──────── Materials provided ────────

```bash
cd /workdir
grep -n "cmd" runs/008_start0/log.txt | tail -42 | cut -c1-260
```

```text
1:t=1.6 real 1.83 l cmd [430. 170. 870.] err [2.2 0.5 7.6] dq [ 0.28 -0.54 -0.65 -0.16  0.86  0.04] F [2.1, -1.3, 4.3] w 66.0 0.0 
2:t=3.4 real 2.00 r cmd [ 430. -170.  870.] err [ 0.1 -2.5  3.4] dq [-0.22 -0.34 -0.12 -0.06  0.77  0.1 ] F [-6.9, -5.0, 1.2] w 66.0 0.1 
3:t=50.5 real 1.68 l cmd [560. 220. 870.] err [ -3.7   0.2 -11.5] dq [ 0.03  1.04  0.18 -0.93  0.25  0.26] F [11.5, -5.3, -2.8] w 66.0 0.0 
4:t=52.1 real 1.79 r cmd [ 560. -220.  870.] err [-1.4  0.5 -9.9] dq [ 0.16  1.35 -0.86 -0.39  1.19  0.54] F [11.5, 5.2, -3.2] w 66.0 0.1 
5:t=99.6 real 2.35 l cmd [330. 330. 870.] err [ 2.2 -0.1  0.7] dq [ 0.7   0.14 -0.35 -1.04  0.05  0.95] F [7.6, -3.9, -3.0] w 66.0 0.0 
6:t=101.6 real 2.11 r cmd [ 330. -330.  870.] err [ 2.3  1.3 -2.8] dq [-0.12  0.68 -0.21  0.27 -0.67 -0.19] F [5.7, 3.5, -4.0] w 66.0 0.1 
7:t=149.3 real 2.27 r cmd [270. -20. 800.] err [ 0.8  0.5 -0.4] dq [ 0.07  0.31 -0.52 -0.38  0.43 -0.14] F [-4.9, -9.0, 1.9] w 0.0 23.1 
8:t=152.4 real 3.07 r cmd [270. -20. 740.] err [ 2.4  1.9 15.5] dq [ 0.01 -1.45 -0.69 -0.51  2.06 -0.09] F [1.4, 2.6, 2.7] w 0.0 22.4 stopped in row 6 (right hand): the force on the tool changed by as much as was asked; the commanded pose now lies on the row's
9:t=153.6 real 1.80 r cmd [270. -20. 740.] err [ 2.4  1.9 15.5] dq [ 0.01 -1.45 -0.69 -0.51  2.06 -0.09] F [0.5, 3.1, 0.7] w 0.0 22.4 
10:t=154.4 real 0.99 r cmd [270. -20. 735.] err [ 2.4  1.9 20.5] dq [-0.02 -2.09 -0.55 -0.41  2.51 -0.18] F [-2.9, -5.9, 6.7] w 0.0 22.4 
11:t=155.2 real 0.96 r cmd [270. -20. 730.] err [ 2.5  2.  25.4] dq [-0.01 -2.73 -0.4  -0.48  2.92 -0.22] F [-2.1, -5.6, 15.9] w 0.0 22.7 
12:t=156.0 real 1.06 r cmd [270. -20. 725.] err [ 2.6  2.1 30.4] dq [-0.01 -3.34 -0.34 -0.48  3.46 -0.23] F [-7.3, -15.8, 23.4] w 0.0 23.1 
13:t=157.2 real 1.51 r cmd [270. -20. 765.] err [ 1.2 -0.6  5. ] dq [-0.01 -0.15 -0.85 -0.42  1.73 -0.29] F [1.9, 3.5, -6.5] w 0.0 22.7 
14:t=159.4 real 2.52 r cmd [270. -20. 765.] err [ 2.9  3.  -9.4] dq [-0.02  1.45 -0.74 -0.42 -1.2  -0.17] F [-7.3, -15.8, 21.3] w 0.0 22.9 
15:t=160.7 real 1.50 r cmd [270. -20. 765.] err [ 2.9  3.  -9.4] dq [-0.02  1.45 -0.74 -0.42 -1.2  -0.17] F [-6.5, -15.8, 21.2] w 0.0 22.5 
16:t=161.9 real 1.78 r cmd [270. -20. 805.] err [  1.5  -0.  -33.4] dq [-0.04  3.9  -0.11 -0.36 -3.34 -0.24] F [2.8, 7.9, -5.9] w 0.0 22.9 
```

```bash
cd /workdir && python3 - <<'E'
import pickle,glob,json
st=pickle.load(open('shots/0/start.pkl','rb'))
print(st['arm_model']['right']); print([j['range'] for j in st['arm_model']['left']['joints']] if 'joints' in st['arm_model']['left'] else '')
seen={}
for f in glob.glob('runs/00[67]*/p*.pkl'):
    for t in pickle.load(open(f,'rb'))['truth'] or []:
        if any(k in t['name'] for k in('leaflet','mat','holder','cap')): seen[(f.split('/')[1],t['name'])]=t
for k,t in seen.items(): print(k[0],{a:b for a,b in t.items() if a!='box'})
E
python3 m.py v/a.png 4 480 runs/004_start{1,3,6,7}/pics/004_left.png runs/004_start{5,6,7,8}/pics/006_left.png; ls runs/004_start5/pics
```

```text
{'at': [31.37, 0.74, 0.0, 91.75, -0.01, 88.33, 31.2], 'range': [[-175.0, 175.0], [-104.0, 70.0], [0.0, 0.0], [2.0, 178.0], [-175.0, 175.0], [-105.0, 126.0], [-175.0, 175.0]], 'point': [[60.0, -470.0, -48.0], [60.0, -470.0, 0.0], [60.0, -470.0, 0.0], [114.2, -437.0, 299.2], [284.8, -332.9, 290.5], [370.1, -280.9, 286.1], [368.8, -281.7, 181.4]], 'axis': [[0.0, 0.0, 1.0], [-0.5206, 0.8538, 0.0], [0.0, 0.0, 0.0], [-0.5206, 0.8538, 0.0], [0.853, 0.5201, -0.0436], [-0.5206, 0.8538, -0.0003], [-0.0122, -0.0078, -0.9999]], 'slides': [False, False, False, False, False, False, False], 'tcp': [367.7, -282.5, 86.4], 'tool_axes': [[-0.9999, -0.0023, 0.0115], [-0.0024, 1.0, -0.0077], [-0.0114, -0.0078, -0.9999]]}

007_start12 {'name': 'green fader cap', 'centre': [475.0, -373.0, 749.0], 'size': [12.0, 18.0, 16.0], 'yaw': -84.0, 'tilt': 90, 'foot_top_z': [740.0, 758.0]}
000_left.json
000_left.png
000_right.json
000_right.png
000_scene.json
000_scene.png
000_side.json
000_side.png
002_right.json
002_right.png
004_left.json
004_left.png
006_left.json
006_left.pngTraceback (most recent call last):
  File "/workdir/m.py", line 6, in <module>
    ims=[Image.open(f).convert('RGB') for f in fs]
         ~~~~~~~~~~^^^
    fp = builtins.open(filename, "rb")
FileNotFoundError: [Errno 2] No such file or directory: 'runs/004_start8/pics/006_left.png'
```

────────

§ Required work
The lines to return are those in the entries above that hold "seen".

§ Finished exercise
seen={}
        if any(k in t['name'] for k in('leaflet','mat','holder','cap')): seen[(f.split('/')[1],t['name'])]=t
for k,t in seen.items(): print(k[0],{a:b for a,b in t.items() if a!='box'})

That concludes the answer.